In 2011 the company paid contributions pertaining to voluntary pension insurance on behalf of the president and CEO and on behalf of Deputy CEO's EUR 207,145.

4.2 Long-term remuneration

Under the long-term incentive scheme (the incentive scheme concerning the years 2008, 2009 and 2010) and based on the 2010 results, the Board of Directors has decided to grant a total of 53,956 SRV Group Plc shares, accompanied by a sum of money corresponding to this number of shares enabling the payment of the related withholding tax and social security contributions, to a total of 37 persons employed by the Group. Of these, four belonged to the company's management, and received a total of 11,868 SRV Group Plc shares under the share-based incentive scheme.

5. Decision-making prodecure concerning salaries and remuneration

SRV Group Plc's Board of Directors decides on the terms of employment of the president and CEO and other members of the Corporate Executive Team, and their other compensation, based on a proposal by the Nomination and Compensation Committee. In other matters concerning the terms of employment, including remuneration, the "two rungs up" principle is observed - in other words, decisions are approved and made by a supervisor's supervisor.
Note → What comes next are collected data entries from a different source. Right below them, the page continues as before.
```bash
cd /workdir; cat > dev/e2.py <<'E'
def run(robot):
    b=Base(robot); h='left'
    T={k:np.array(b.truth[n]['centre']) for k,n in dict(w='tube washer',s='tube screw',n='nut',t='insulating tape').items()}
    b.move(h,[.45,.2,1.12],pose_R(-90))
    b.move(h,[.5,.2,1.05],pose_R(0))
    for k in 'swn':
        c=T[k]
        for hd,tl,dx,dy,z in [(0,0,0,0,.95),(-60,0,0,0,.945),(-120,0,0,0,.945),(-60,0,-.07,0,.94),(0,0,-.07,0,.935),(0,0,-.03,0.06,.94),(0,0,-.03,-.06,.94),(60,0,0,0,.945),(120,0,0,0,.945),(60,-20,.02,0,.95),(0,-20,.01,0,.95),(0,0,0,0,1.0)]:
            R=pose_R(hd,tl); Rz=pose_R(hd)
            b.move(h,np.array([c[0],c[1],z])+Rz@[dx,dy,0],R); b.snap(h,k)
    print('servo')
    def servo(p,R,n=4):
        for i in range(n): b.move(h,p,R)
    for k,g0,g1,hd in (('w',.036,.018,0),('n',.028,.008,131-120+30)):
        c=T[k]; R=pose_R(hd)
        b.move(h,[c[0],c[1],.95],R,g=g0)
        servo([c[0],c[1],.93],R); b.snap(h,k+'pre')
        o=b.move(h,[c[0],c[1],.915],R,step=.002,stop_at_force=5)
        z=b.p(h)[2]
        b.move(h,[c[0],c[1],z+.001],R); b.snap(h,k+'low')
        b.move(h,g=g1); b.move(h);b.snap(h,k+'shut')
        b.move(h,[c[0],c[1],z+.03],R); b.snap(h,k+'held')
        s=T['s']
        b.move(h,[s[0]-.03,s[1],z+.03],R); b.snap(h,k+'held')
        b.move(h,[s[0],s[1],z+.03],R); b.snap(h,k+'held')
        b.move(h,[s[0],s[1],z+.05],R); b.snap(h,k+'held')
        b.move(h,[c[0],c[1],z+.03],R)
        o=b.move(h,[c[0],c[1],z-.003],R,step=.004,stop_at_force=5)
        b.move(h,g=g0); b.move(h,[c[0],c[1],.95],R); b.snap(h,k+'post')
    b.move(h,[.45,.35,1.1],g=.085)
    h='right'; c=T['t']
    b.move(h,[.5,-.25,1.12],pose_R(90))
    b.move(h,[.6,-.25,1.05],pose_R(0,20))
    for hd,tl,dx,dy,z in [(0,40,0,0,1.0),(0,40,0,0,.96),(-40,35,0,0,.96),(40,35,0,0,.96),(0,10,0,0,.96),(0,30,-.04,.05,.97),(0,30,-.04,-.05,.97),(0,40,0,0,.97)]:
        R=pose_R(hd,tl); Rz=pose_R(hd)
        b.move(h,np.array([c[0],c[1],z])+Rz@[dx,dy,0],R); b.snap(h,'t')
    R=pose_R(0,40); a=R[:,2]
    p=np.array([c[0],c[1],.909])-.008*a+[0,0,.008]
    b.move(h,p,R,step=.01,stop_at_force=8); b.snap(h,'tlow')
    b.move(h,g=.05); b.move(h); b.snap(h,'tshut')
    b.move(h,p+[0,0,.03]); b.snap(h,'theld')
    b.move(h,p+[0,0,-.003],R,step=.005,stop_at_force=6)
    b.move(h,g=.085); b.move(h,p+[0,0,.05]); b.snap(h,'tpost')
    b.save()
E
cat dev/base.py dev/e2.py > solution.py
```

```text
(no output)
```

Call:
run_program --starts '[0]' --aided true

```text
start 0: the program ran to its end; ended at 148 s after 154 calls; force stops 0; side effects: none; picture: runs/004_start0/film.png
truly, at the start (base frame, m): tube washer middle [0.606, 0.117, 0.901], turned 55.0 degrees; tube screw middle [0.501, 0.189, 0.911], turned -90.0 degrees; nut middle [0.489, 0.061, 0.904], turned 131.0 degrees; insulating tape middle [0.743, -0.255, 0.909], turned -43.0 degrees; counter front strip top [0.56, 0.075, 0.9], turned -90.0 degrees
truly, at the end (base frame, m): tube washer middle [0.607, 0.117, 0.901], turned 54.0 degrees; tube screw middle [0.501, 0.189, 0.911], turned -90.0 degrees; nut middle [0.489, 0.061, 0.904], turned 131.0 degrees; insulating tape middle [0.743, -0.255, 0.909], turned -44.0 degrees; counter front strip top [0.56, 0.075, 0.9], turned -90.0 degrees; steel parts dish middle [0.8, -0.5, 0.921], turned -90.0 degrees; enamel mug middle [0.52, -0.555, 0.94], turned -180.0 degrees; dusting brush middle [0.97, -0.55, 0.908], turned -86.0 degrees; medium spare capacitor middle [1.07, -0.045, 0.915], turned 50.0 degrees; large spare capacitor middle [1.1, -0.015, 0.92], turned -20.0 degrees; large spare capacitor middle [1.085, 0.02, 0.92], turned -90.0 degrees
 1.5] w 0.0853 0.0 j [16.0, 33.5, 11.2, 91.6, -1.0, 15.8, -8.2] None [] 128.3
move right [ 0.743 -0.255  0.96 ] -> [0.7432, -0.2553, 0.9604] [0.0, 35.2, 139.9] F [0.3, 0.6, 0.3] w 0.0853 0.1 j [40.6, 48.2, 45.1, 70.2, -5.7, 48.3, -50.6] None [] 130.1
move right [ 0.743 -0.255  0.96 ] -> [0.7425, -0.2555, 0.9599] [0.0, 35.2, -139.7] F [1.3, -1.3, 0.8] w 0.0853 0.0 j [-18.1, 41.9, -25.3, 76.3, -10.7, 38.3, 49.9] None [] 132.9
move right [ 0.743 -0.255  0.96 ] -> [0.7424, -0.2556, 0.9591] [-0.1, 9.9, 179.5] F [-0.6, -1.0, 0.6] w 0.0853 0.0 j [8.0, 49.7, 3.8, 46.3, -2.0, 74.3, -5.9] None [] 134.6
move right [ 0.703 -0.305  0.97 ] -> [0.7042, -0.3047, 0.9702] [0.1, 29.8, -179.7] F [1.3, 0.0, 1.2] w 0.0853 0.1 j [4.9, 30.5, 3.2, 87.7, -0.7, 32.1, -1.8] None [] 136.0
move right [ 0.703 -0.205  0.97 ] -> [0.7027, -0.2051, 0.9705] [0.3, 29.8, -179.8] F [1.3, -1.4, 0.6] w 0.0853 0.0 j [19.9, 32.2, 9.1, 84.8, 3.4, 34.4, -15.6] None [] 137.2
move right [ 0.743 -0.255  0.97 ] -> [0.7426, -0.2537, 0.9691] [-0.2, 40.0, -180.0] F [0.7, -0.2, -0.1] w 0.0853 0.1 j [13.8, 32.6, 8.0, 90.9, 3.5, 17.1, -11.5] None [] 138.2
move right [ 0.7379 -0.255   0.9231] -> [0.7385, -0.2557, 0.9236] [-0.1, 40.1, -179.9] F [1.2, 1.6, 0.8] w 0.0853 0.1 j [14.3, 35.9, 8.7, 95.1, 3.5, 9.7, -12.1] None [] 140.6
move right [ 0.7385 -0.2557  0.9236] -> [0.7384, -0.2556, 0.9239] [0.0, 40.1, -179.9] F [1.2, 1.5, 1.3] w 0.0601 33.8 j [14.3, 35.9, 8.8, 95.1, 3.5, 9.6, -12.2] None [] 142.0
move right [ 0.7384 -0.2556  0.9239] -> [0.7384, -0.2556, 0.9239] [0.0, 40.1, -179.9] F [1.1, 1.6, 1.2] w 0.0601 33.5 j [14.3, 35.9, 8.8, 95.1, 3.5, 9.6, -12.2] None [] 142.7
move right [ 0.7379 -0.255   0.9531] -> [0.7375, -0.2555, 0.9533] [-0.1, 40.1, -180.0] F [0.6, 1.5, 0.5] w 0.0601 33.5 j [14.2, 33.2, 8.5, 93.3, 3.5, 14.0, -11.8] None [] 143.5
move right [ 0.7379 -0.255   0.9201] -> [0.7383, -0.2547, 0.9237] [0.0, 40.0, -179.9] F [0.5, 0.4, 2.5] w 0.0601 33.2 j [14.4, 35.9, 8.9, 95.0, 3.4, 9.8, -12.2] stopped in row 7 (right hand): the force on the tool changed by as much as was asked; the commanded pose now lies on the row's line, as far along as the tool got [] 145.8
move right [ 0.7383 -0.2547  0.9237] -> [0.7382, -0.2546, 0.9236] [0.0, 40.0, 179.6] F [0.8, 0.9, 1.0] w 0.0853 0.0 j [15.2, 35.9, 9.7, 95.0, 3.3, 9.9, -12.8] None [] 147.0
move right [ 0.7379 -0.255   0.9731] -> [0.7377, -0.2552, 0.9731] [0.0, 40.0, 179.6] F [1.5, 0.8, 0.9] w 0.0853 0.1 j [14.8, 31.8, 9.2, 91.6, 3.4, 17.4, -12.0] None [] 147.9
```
The Board of Directors approves the amount of performance bonuses paid to the president and CEO and other Corporate Executive Team members under the performance bonus scheme. Performance bonuses payable to other persons are approved by business area executive vice presidents and the president and CEO. In each case of bonus approval herein, the "two rungs up" principle is applied. Performance bonuses can be approved for payment only after an assessment to ensure that the criteria set for the earning period have been met. With respect to financial criteria, such an assessment is conducted in the year following the earning period, after the completion of the financial statements. The fulfilment of personal criteria is evaluated annually in development discussions between the supervisor and subordinate. A decision over granting share bonuses is taken by the Board of Directors, based on the authorisation, concerning the issue of shares without payment, granted to the Board from time to time by the general meeting.